In general, due to the stimulating and restrictive measures, the Russian agribusiness industry managed to attract investments and improve employment both in agriculture and in related industries. The Samara region ranks 50th in the Russian Federation in terms of area and 11th in terms of population. The area of farmland, as part of agriculturally used areas, is 3.8 million hectares (more than 7% of agricultural land in the Volga Federal District), including 2.8 million hectares of arable land. In 2018, the volume of gross agricultural production amounted to 85.4 billion rubles. The share of agricultural products of the Samara region in the all-Russian production is 1.7%, and in the Volga Federal District (VFD) is 7.5%.

In the structure of gross agricultural product, crop production amounted to 64.5%, and livestock production went up to 35.5% in 2018. The crop industry specializes in the cultivation of cereals, oilseeds and forage crops, potatoes, vegetables, and fruit and berry products. Animal husbandry in the region specializes in cattle, pig and sheep breeding, and poultry farming.

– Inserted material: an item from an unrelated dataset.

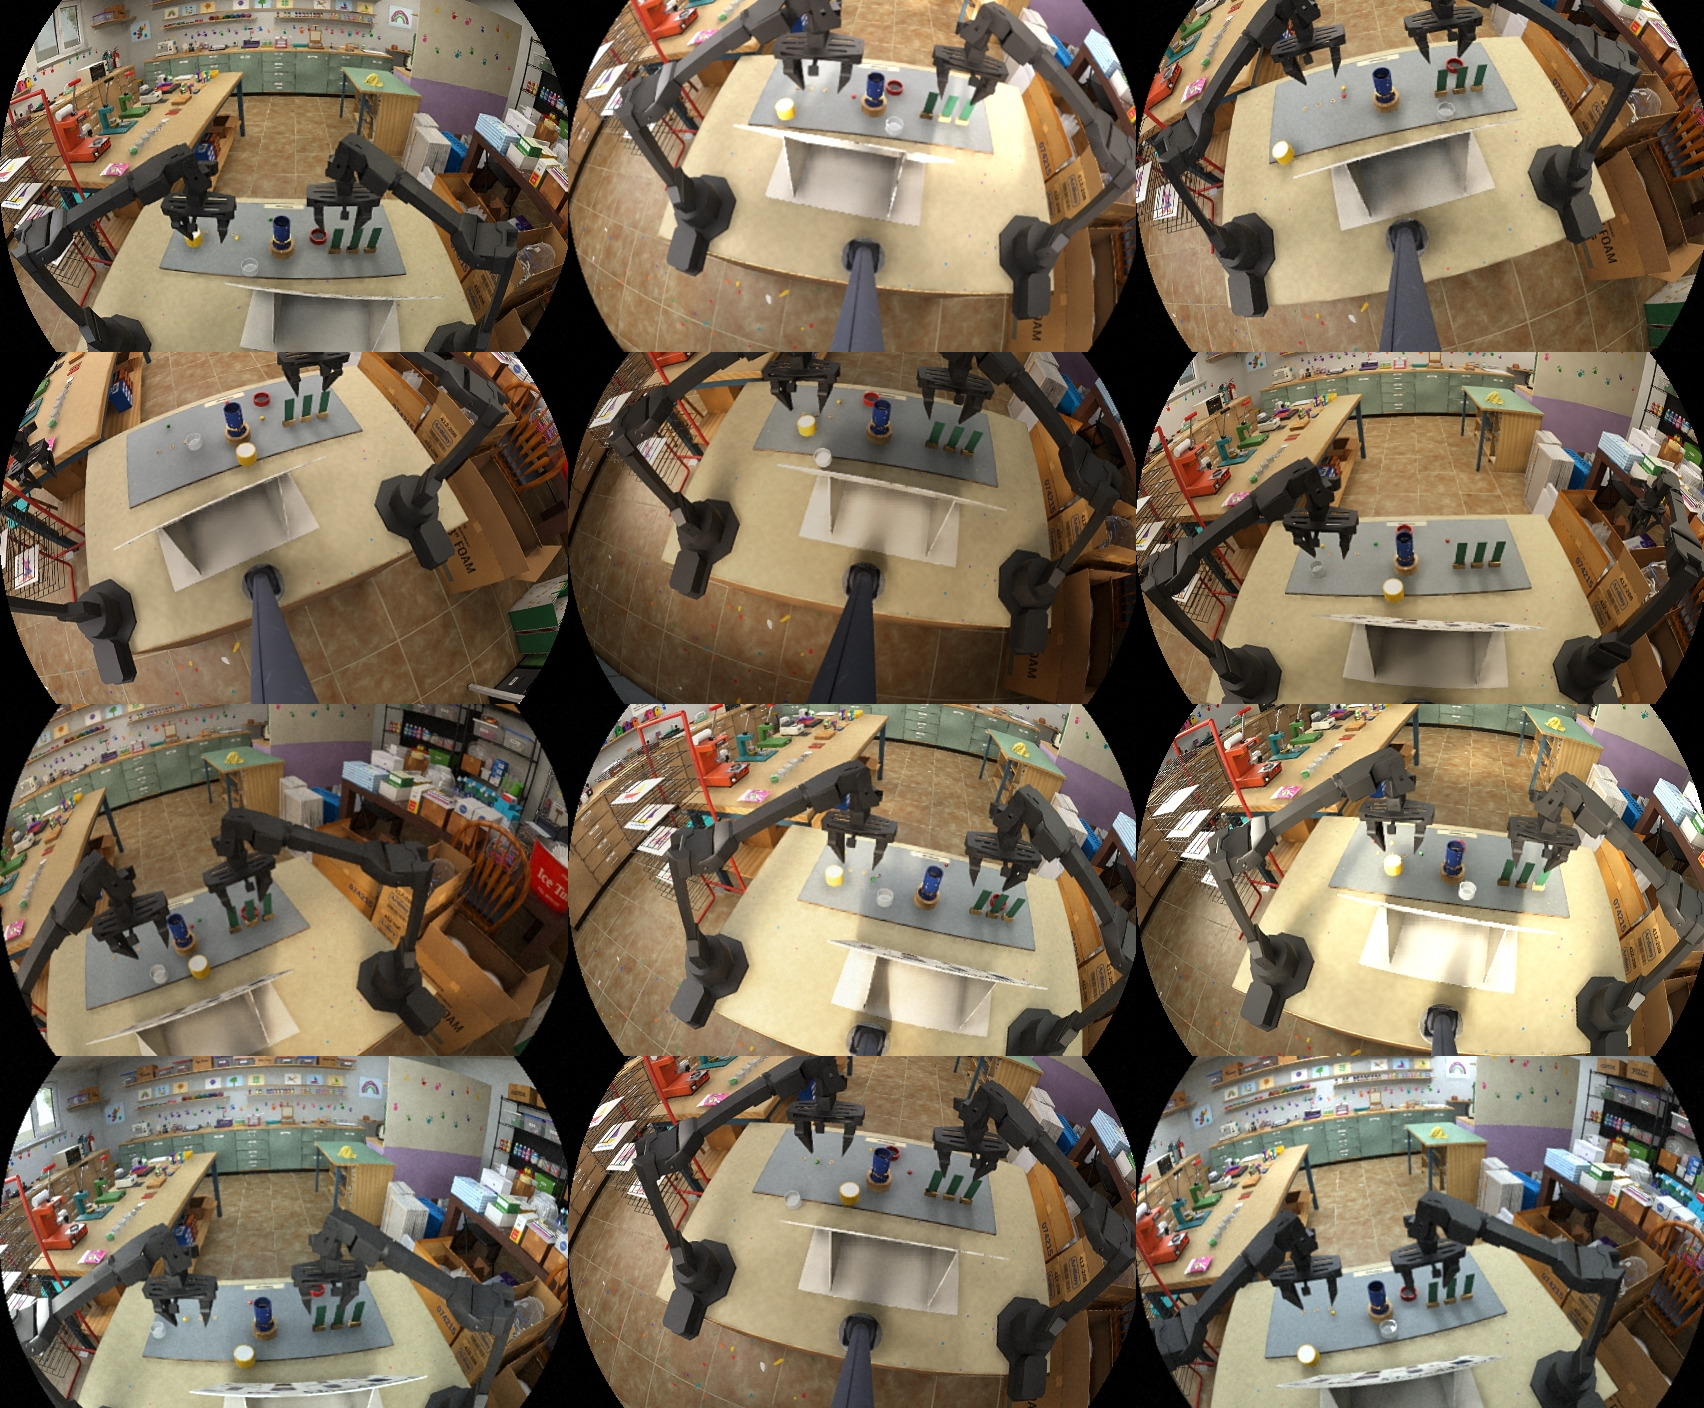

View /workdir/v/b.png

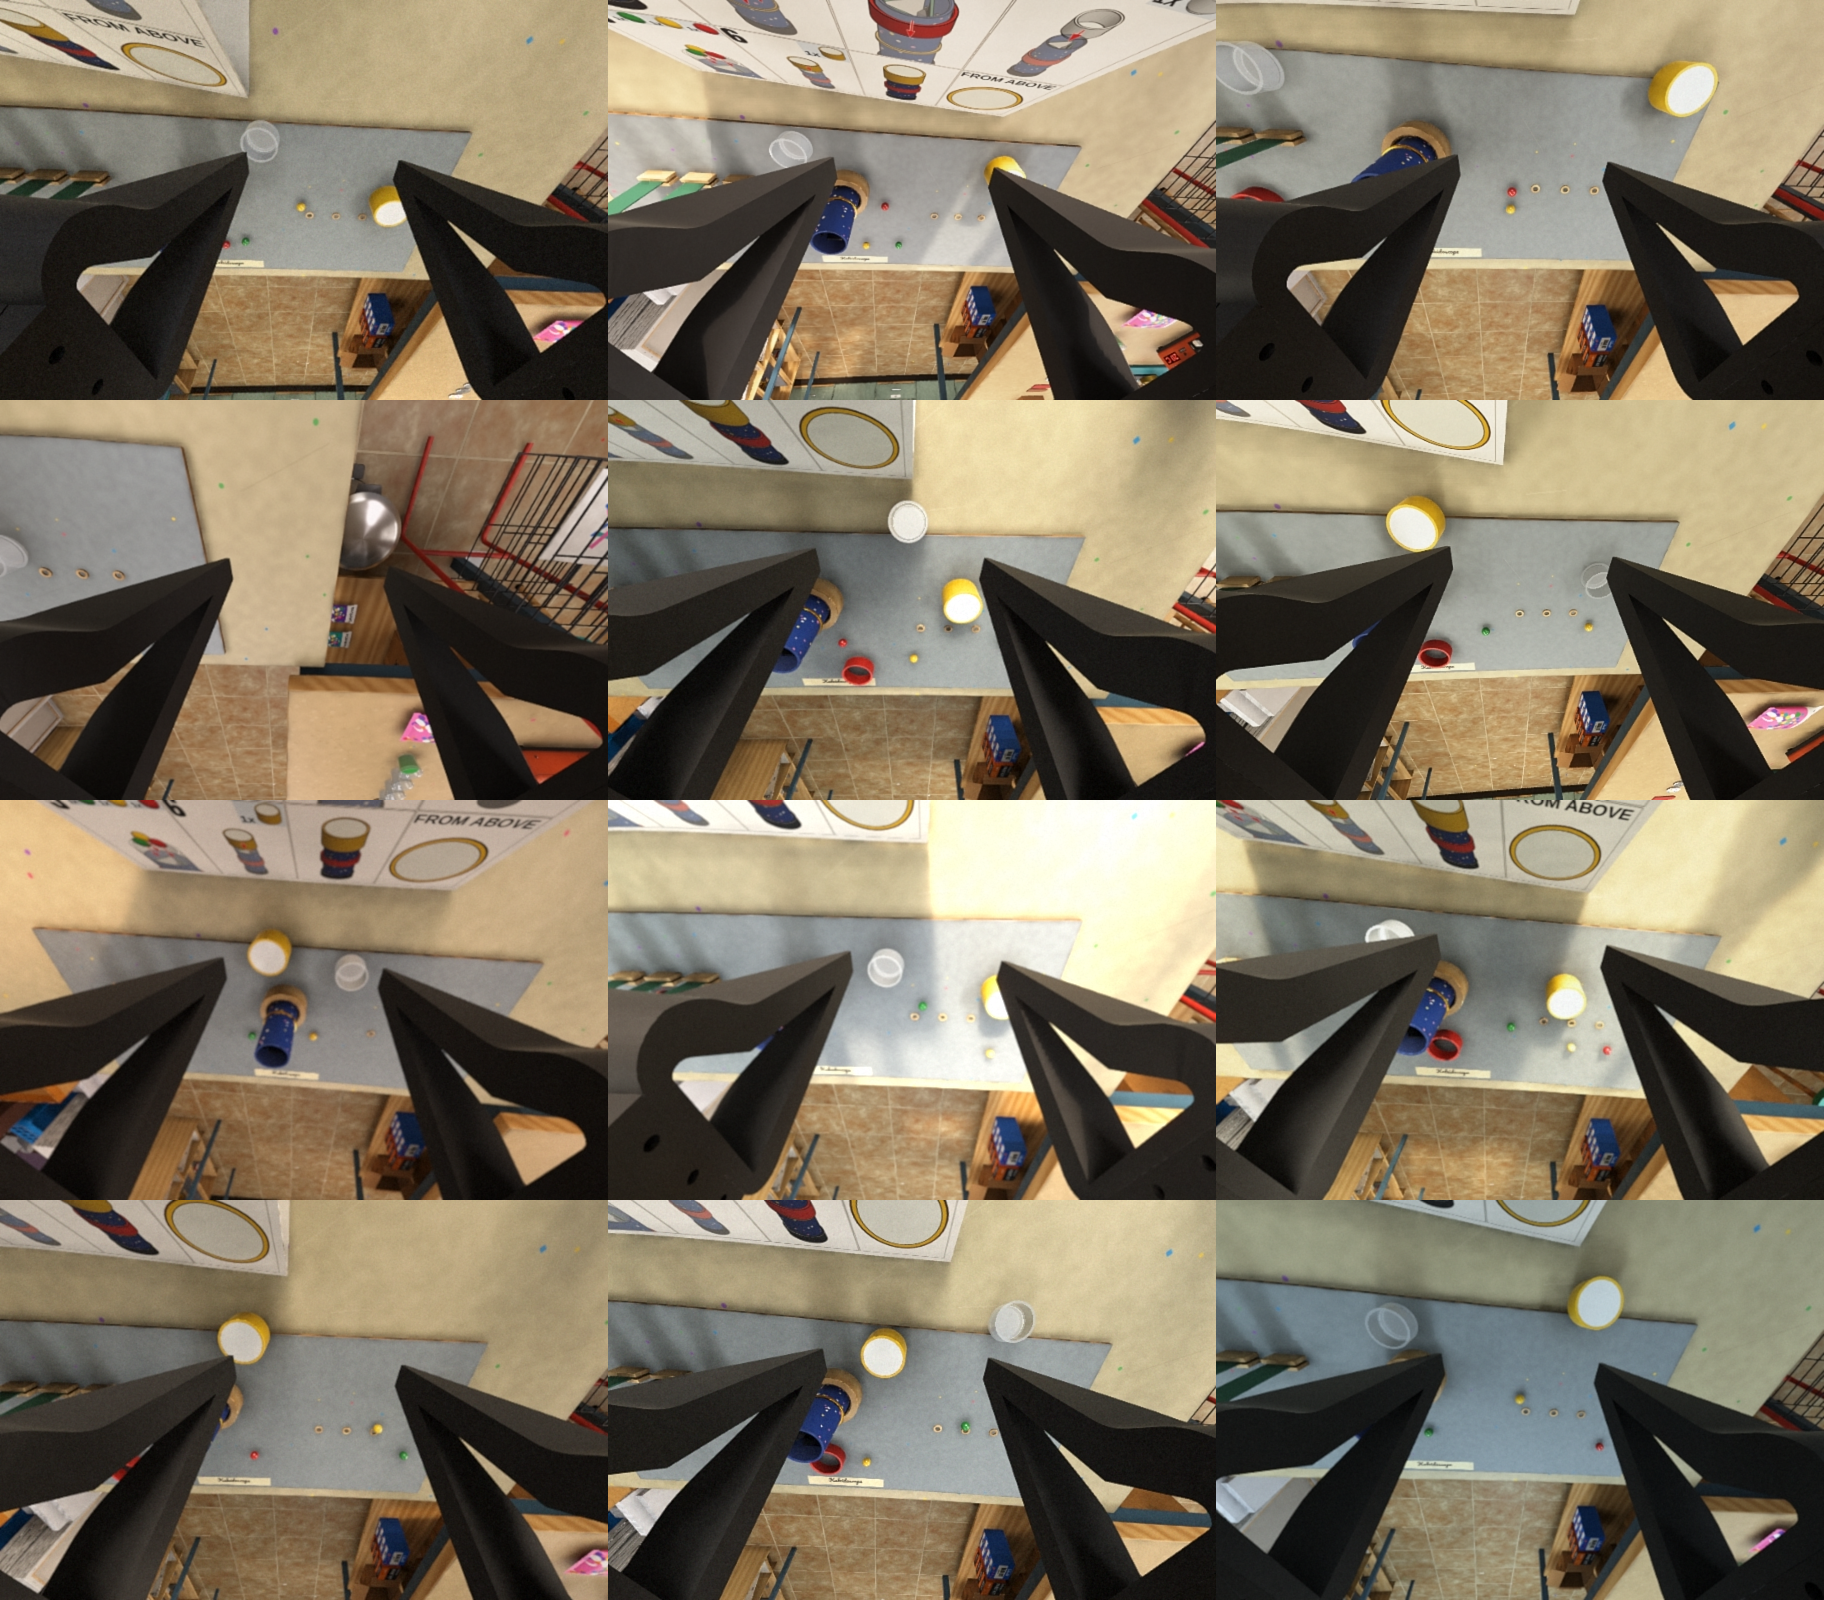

Some scientists consider food safety in relation to food system aspects such as food safety and healthy eating ( Walls, Baker, Chirwa, & Hawkins, 2019). The regional volume of agribusiness production in fact should not only meet the existing needs of the regional inhabitants in food staples (food self-sufficiency), but also provide the consumption level, which includes scientifically sound standards established by the Institute of Nutrition RAMS.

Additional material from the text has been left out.